Partager la passion de la mer

Des millions de Français assistent régulièrement aux évènements et manifestations qui mettent en valeur le patrimoine maritime (grande armada, vieux gréements). Le patrimoine culturel mais aussi naturel (dont l’exceptionnelle biodiversité marine) fait l’objet d’un intérêt grandissant du grand public méritant la mise en place d’une véritable politique de valorisation et de communication accompagnée d’une forte action d’éducation et de sensibilisation au développement durable (protection de l’environnement, sécurité des loisirs nautiques…).
Transport, tourisme, pêche, sécurité... : un secteur aux multiples débouchés
Les entreprises maritimes doivent être attractives. Il convient d’inciter les jeunes à se tourner vers des formations menant aux métiers maritimes ou au service de la mer, appelés à se développer.
Au plan mondial, l’activité maritime est soit l’affaire des populations côtières sédentaires qui en dépendent directement, soit largement mondialisée, par exemple pour fournir des salariés à l’industrie du tourisme, du transport maritime, de l’industrie pétrolière.
A l’occasion de contrôles dans les ports ou de certains évènements de mer, les situations dramatiques de certains navigants sont mises à nues : déficiences inadmissibles dans la formation, les effectifs de marins ou la situation sociale.
Le secteur de la marine marchande est très exposé à la concurrence internationale dans un contexte de régulation minimale. Le développement des pavillons de complaisance a provoqué de fortes mutations dans le secteur de la marine marchande ce qui probablement explique en partie la désaffection de ces métiers en France. La marine marchande connaît ainsi une pénurie d’officiers qualifiés estimés à 420 000 au plan mondial.

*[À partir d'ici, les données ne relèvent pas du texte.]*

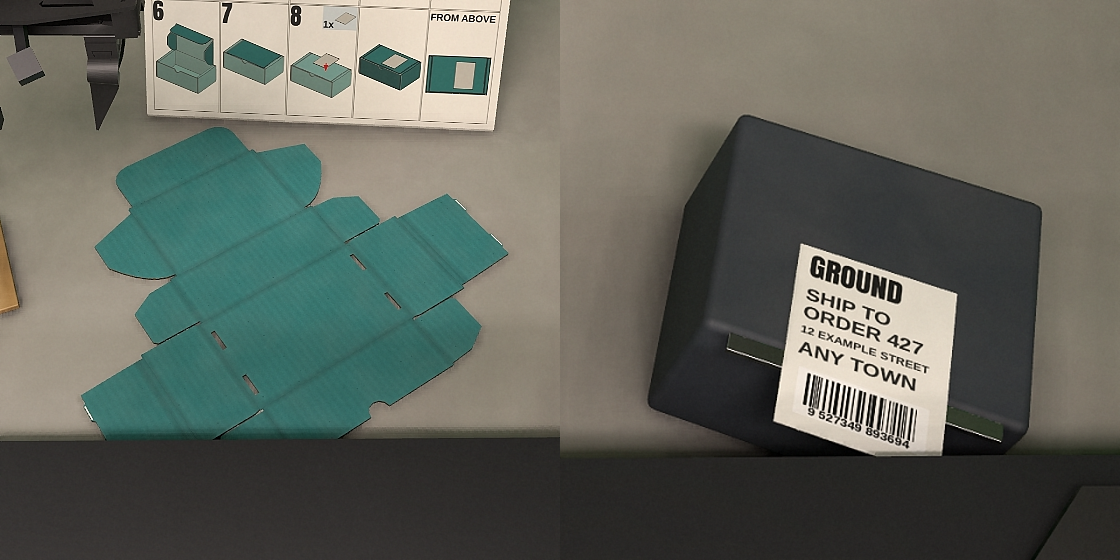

La Marine d’état avec notamment la Marine nationale (60 000 personnes), les douanes, les affaires maritimes est un employeur de premier rang. Comme tous les métiers du monde maritime, elle rencontre des difficultés de recrutement (attractivité, compétences requises, …).
Les secteurs d’activités comme la pêche ou les cultures marines connaissent des marchés de l’emploi tendus, avec des métiers jugés peu attractifs car manuels et exercés dans des conditions difficiles, voire dangereuses. Le secteur de la pêche est ainsi devant celui du bâtiment le métier qui connait le plus d’accidents du travail.
Les activités maritimes directes hors tourisme littoral emploient plus de 300 000 personnes et l’économie maritime est appelée à se développer compte tenu de son potentiel.
Les enjeux
sensibiliser et éduquer les Français et au-delà les habitants de la planète à l’environnement marin, à l’importance de la mer et à ses valeurs
sensibiliser les Français à la richesse du patrimoine maritime qu’il soit naturel, culturel, scientifique, industriel, paysager…
diffuser et vulgariser les travaux de la recherche marine
attirer les jeunes vers les métiers de la recherche et de l’innovation maritime
assurer l’attractivité des métiers liés à la mer, ceux, traditionnels comme ceux de l’avenir afin d’assurer la transmission des savoir-faire et des entreprises tout en prenant en compte et en anticipant les adaptations en cours
offrir des formations professionnelles adaptées à l’évolution des métiers de la mer dans le cadre d’une approche plus systémique du milieu marin
inciter l’ensemble des acteurs de l’économie maritime à participer à l’attractivité de la mer et du littoral
renforcer l’action de la France aux plans européen et international, afin de promouvoir des normes élevées en matière de qualification, de sécurité et de normes sociales en faveur des gens de mer
offrir à tous les marins, les travailleurs, les touristes, les usagers de la mer, un niveau de sécurité et de sûreté optimal.